Perché proprio in camera? Va benissimo anche qui o magari fuori.

La sua camera è ordinata più della mia, non sembra che sia di un ragazzo. Le pareti sono bianche e una è blu scuro, ha il letto matrimoniale e uno scaffale pieno di libri. Non pensavo che leggesse. Rimango sorpresa. Non sembra una stanza adatta a lui, ma forse in realtà ha un carattere diverso da quello che mostra.

«Cosa vuoi dirmi?» chiede mentre si siede sul letto davanti a me.

«Senti, martedì scorso mi sono comportata male con te e volevo chiederti scusa» abbasso lo sguardo, non mi sono mai sentita così a disagio e non mi era mai capitato di dover chiedere scusa. Poi, proseguo: «Mi fa arrabbiare il tuo atteggiamento strafottente nei miei confronti e dirmi che sono cattiva con te, mi ha fatto sclerare.»

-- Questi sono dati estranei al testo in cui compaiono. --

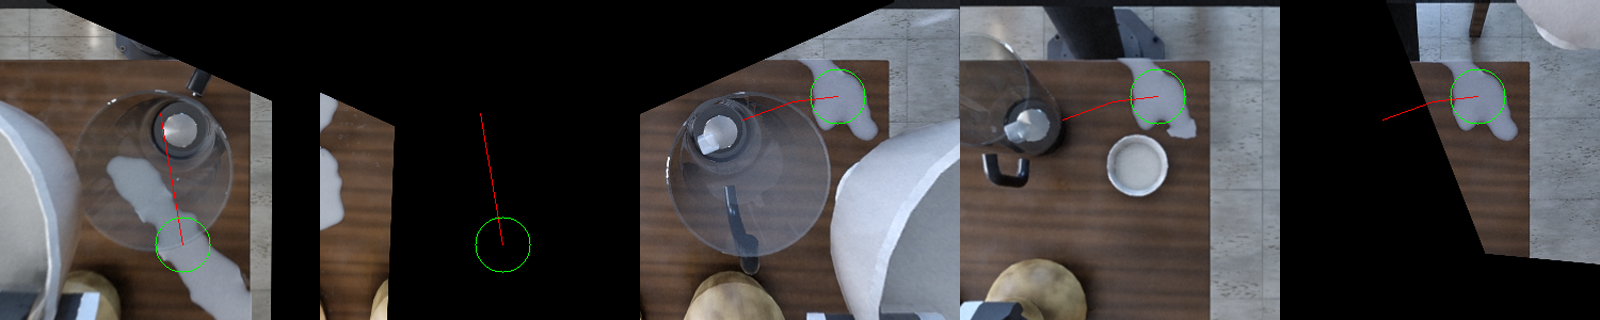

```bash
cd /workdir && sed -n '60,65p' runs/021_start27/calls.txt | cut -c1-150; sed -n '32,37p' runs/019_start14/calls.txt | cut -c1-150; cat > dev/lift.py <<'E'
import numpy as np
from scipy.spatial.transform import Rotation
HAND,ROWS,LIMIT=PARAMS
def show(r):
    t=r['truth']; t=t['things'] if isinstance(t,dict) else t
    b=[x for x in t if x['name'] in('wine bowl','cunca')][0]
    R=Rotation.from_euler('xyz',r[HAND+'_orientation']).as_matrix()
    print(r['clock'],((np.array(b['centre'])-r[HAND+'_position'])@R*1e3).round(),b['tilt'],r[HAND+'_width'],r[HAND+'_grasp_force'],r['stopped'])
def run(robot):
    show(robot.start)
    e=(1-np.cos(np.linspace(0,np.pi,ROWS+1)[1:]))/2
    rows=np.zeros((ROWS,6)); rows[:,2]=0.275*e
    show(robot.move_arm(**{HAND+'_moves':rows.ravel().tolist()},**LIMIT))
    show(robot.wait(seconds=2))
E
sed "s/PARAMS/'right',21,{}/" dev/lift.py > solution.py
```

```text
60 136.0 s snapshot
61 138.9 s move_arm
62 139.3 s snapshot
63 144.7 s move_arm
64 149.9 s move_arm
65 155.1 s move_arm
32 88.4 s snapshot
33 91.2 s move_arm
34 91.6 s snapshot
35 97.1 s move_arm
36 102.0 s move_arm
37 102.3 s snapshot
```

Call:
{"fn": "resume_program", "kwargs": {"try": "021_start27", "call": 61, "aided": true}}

Si alza in piedi e mi sorride. «Sei tutta rossa»

Tra tutte le cose che poteva dirmi, questa avrebbe potuto evitarla. Certe cose mi mettono in imbarazzo, soprattutto lui. Non avevo mai notato quanto fosse bello il verde dei suoi occhi. Sola ora mi rendo conto che in cinque anni non ci siamo mai guardati così bene negli occhi.

«Se fossi stato un altro ragazzo avrei accettato le tue scuse, ma io preferisco che tu esca con me» replica con tono divertito e con la certezza che io accetti.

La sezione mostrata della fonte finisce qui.